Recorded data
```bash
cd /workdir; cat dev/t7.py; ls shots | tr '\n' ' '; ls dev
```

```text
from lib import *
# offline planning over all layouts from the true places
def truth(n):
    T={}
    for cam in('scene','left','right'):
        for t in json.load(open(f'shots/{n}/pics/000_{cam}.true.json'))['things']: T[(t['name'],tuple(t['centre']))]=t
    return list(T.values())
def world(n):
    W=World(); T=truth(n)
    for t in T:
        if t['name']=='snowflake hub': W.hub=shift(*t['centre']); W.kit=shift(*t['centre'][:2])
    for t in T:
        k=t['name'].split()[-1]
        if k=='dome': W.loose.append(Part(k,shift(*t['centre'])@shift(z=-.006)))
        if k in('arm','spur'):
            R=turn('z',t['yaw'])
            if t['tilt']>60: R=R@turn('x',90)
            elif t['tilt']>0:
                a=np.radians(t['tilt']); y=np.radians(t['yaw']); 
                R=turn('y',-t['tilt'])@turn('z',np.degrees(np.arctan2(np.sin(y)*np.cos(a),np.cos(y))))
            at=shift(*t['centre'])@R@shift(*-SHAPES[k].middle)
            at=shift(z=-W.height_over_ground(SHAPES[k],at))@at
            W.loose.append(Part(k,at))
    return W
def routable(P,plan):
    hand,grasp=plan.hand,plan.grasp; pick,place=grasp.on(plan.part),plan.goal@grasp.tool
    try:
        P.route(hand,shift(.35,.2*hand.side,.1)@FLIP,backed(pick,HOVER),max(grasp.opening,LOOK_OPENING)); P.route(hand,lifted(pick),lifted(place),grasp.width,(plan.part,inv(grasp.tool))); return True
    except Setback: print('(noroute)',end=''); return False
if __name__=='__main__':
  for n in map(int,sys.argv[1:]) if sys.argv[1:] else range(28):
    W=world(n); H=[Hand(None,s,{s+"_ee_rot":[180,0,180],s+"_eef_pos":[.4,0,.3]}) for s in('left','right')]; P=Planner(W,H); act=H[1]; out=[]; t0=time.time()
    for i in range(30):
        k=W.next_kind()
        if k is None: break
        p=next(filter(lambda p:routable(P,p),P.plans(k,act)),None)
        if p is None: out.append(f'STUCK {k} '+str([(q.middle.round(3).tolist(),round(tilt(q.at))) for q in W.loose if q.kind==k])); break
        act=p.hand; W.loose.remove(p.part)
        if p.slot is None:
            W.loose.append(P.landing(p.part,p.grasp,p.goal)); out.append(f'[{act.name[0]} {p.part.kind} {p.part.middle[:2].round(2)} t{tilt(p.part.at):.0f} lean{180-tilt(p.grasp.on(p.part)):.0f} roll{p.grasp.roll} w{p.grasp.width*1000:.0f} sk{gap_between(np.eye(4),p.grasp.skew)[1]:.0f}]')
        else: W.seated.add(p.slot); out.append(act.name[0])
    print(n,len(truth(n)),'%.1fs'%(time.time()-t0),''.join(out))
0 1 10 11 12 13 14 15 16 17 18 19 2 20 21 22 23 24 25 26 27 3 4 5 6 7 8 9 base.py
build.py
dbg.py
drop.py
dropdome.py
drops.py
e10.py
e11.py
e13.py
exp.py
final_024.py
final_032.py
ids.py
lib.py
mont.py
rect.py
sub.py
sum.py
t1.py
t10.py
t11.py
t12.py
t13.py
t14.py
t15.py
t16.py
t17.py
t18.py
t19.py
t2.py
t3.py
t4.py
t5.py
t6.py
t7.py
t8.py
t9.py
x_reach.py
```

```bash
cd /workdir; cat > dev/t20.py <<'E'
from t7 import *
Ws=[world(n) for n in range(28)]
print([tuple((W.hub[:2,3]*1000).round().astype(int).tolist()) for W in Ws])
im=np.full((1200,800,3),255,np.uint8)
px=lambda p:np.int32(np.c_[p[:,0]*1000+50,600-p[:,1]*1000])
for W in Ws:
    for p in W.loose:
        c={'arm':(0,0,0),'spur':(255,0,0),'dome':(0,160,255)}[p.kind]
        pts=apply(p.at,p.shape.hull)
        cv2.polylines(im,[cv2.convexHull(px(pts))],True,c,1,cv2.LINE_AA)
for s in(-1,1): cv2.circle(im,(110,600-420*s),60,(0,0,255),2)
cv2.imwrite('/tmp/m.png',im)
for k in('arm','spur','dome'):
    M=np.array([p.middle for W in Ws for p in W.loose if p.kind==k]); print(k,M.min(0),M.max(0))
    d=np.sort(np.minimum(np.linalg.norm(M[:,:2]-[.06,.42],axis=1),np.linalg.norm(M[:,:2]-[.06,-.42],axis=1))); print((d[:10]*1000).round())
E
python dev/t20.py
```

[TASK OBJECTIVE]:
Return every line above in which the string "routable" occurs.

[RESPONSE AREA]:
def routable(P,plan):
        p=next(filter(lambda p:routable(P,p),P.plans(k,act)),None)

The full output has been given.